Mahler was better known as a conductor than as a composer during his lifetime but once famously pedricted that his "time would come". Posterity has proven him right. There is a hardly a concert season of a major orchestra any where in the world that does not include at least one of Mahler's symphonies even though most of them are large and expensive to perform. They are very popular among conductors and the recording industry has also taken to his music with great enthusuiasm. Probably only the symphonies of Beethoven are a more popular subject for complete cycles released as boxed sets.

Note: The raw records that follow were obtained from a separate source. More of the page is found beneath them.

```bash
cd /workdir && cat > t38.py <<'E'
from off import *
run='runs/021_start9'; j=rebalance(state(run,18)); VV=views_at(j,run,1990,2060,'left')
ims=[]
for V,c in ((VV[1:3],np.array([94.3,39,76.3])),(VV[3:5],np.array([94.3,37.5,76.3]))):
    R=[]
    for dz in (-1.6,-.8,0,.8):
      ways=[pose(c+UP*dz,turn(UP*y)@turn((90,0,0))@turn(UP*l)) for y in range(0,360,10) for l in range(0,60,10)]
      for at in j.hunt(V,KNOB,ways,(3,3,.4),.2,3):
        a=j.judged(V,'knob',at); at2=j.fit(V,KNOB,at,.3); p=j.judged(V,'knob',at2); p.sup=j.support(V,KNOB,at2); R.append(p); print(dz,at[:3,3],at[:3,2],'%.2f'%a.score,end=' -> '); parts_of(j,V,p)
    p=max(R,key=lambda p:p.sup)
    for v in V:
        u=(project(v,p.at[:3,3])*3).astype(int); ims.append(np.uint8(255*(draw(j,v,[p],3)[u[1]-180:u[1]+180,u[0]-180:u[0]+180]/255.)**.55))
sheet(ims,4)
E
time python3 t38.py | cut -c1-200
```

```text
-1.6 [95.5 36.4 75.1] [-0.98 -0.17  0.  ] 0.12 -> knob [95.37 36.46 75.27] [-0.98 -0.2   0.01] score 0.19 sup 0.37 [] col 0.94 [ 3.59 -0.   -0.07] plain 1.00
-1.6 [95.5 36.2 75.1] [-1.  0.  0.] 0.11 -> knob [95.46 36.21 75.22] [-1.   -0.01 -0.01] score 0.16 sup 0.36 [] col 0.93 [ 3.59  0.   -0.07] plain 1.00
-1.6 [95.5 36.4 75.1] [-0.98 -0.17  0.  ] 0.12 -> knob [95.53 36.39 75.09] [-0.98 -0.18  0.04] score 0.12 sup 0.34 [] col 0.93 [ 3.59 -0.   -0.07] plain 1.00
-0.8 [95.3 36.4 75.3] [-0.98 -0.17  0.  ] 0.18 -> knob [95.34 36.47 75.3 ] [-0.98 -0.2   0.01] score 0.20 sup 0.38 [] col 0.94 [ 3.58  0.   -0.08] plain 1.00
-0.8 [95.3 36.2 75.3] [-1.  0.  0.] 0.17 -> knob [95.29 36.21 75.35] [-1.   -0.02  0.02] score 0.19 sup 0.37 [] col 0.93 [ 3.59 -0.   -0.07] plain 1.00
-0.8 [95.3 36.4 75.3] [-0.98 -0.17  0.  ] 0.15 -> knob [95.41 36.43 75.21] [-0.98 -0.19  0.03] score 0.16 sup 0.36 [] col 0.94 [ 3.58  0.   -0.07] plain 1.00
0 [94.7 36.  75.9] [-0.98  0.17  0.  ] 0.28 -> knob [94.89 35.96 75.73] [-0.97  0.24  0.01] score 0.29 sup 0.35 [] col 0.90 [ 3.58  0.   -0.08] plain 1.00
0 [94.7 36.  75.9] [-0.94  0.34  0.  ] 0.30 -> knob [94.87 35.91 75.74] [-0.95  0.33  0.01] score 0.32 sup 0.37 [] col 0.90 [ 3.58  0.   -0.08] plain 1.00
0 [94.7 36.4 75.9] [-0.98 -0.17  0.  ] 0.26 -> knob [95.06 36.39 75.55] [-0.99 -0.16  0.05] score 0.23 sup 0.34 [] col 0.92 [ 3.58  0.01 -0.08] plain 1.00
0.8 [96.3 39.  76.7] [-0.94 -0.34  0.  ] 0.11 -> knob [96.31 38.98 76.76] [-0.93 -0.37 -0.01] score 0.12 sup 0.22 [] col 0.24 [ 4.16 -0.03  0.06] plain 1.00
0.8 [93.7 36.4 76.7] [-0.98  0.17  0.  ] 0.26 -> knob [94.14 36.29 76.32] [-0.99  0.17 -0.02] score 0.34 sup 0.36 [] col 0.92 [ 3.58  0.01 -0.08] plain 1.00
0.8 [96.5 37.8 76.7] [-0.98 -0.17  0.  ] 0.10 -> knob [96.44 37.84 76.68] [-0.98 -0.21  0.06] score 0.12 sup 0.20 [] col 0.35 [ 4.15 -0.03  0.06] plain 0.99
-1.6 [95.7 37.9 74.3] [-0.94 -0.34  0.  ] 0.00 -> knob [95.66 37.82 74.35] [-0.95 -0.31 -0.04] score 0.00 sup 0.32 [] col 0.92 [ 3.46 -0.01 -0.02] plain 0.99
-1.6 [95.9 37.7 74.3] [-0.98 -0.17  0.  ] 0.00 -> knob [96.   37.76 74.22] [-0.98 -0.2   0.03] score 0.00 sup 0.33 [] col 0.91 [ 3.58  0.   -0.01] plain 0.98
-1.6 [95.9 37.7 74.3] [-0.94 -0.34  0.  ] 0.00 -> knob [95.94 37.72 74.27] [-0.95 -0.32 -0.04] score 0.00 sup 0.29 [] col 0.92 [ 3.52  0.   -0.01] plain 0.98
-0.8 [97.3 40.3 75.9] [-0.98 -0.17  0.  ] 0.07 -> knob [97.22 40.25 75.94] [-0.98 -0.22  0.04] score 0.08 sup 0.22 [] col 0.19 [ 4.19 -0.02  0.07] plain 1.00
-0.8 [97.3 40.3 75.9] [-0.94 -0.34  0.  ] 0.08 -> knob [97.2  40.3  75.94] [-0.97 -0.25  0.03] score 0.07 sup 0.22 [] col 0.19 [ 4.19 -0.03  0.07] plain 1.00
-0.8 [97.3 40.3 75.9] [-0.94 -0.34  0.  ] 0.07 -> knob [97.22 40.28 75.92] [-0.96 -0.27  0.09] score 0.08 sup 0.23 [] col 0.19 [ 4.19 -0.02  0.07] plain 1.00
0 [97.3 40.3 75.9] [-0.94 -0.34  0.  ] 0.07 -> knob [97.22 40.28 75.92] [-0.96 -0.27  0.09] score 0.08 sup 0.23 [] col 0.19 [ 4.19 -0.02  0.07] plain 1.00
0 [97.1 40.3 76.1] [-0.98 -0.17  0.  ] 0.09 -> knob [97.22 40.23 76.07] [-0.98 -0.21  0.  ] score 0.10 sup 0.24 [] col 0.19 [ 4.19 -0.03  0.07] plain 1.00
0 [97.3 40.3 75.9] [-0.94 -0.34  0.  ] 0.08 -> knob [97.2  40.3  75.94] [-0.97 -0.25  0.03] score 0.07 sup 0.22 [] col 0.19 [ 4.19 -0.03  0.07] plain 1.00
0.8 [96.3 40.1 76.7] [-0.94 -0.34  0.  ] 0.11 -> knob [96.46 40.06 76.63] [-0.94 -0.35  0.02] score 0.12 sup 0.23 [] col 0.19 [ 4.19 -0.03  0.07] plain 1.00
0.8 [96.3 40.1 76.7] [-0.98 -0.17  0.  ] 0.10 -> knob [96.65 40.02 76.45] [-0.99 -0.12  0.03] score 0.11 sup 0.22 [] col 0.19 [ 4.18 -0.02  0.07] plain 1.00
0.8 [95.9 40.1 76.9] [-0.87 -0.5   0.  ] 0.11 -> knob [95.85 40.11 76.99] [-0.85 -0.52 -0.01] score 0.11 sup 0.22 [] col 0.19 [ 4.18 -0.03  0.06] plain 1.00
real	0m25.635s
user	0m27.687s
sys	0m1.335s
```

Mahler's Jewish heritage (he converted to Catholicism in his 40s) certainly held his music back during the 1930s and his breakthrough also owes a lot to the efforts of conductors such as Leonard Bernstein, Bruno Walter and Bernhard Haitink. But there efforts alone do not explain the way in which Mahler' music has struck a nerve in the post-World War II era.
Mahler's ability to combine the banal with faith in the creation of a better world reflects the schizoid dreams of the post-Auschwitz world. His mixture of the bitter and the almost unbearably sweet somehow speaks to a world that enjoys unprecedented levels of technological progress and comfort while living with an equally unparralleled risk of nuclear obliteration. The sheer size and ambition of his music certainly fits well with the event culture of today's music life.
Maybe, as with all great music, there is something in Mahler's that helps it speak to so many people, something that cannot be adequately captured in words, something inherently musical and perhaps even timeless, almost 150 years after his birthday.